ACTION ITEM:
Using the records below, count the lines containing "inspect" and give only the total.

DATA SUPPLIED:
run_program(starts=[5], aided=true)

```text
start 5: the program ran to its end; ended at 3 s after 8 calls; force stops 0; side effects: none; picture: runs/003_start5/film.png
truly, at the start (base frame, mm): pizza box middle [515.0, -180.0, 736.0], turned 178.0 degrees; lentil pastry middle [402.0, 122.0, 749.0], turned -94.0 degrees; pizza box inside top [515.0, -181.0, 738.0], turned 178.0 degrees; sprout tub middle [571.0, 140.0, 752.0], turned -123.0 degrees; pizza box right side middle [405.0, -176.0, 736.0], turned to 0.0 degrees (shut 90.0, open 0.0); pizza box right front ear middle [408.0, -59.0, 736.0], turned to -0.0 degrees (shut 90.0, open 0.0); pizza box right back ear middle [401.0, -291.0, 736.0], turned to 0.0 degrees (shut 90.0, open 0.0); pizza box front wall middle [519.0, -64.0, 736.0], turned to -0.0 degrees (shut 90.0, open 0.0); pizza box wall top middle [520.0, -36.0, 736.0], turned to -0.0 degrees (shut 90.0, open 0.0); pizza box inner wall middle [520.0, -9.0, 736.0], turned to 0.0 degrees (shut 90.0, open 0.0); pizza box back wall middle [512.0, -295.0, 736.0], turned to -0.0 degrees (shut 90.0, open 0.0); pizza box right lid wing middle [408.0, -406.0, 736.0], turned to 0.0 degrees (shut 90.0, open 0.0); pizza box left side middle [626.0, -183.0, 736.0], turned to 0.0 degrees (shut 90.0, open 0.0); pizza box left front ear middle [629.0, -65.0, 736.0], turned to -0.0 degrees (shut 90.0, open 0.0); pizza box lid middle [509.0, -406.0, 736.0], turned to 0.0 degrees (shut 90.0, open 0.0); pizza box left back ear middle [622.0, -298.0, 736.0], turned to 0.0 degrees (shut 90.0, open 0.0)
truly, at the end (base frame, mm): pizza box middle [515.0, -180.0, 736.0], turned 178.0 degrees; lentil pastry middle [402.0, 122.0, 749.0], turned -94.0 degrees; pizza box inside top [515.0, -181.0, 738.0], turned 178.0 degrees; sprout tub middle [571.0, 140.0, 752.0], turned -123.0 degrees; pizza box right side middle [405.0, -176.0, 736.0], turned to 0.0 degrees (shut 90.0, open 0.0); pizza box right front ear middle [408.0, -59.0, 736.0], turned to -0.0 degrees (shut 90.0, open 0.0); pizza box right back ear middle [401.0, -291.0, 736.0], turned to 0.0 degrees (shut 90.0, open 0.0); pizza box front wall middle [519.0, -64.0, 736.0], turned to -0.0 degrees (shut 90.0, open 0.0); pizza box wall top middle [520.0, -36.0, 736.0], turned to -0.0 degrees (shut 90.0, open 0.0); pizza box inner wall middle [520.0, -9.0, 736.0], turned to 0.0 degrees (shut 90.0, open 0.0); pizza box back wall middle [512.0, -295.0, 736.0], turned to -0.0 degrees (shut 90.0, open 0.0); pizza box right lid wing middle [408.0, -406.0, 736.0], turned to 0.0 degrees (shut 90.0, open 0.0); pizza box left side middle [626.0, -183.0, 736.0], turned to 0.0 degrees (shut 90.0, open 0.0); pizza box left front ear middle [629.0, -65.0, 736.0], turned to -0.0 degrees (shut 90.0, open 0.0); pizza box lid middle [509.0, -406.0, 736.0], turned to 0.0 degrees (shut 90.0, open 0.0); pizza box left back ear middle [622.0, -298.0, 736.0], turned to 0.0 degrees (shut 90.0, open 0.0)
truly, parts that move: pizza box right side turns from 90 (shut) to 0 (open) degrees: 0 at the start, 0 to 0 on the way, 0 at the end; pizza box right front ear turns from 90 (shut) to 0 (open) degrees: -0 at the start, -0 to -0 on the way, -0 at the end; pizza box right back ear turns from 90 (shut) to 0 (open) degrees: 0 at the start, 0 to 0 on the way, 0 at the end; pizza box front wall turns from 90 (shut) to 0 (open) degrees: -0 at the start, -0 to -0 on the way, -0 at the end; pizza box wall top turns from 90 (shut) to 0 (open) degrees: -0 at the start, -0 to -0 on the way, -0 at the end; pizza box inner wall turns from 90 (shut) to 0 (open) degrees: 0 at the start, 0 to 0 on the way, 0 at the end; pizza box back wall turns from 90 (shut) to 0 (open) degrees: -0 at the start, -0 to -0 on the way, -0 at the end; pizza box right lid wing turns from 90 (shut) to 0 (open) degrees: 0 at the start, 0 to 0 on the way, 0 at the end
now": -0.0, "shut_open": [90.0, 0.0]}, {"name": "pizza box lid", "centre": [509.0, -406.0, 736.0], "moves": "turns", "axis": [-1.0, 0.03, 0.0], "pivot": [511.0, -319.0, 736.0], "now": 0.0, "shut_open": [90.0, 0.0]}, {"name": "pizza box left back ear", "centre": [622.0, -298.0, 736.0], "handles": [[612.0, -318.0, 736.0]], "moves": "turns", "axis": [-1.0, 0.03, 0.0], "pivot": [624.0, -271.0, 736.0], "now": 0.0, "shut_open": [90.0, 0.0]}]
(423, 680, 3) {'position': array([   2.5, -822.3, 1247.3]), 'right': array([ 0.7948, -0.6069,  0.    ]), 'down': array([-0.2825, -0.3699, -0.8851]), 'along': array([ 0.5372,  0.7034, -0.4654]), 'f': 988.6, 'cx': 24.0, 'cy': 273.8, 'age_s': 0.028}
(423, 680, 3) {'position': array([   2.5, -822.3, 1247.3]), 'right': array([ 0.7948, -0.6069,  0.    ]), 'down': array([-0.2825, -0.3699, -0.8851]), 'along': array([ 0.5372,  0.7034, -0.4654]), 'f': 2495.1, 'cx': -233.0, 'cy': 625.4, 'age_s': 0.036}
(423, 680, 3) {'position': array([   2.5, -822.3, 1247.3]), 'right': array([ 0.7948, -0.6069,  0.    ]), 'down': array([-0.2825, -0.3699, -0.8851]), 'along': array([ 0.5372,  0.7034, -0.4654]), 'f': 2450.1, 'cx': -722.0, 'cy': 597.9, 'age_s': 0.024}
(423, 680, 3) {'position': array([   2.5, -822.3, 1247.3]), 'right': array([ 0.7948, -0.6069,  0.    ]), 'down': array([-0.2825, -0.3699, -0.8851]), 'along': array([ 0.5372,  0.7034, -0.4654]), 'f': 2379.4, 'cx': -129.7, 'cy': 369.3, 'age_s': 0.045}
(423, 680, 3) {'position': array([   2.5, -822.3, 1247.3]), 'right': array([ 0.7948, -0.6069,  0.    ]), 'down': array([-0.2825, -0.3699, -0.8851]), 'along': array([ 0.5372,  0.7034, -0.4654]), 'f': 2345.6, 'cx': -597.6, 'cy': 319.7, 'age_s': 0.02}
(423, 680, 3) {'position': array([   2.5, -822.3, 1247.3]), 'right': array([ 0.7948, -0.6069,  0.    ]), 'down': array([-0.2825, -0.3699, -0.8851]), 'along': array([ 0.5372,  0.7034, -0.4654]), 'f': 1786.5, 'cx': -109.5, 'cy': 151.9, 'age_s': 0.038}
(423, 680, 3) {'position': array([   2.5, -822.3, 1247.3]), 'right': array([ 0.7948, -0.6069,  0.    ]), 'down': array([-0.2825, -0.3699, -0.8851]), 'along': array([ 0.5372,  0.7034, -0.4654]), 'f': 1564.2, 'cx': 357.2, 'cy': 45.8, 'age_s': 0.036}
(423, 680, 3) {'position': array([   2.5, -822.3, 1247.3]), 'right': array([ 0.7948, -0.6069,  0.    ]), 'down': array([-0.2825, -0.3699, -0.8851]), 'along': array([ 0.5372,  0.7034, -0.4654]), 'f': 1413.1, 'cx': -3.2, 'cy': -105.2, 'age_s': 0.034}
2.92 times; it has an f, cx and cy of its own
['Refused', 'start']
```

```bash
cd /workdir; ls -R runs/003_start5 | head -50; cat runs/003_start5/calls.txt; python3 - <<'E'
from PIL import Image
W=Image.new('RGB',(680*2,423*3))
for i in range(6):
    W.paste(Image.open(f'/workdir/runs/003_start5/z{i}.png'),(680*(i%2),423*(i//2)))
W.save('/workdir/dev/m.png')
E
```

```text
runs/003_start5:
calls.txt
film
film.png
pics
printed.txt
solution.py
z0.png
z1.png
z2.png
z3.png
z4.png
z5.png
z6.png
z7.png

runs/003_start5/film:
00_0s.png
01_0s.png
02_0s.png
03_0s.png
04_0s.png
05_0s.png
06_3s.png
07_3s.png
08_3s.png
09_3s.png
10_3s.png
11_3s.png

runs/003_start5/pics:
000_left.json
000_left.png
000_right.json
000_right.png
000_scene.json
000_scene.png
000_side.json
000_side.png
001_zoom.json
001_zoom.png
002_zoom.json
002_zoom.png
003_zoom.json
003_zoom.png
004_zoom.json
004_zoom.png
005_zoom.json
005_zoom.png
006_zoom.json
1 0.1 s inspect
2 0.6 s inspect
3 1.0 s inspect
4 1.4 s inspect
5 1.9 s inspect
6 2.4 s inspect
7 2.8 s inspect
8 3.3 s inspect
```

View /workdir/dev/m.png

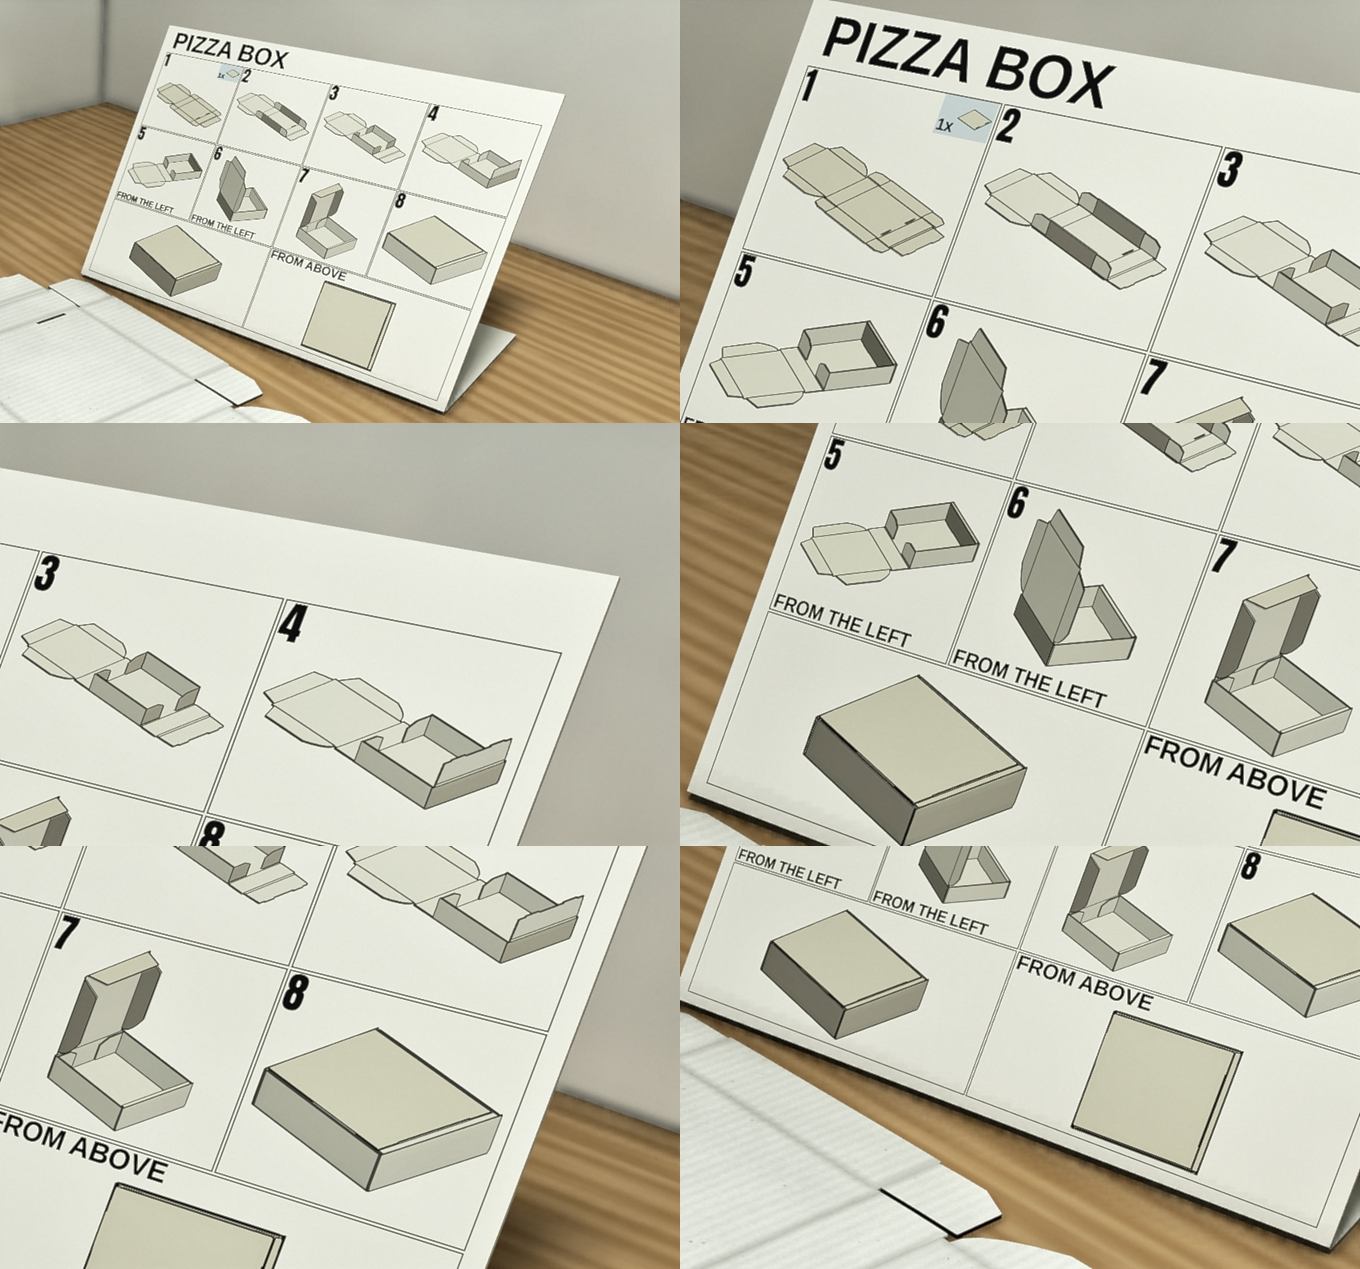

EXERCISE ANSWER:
8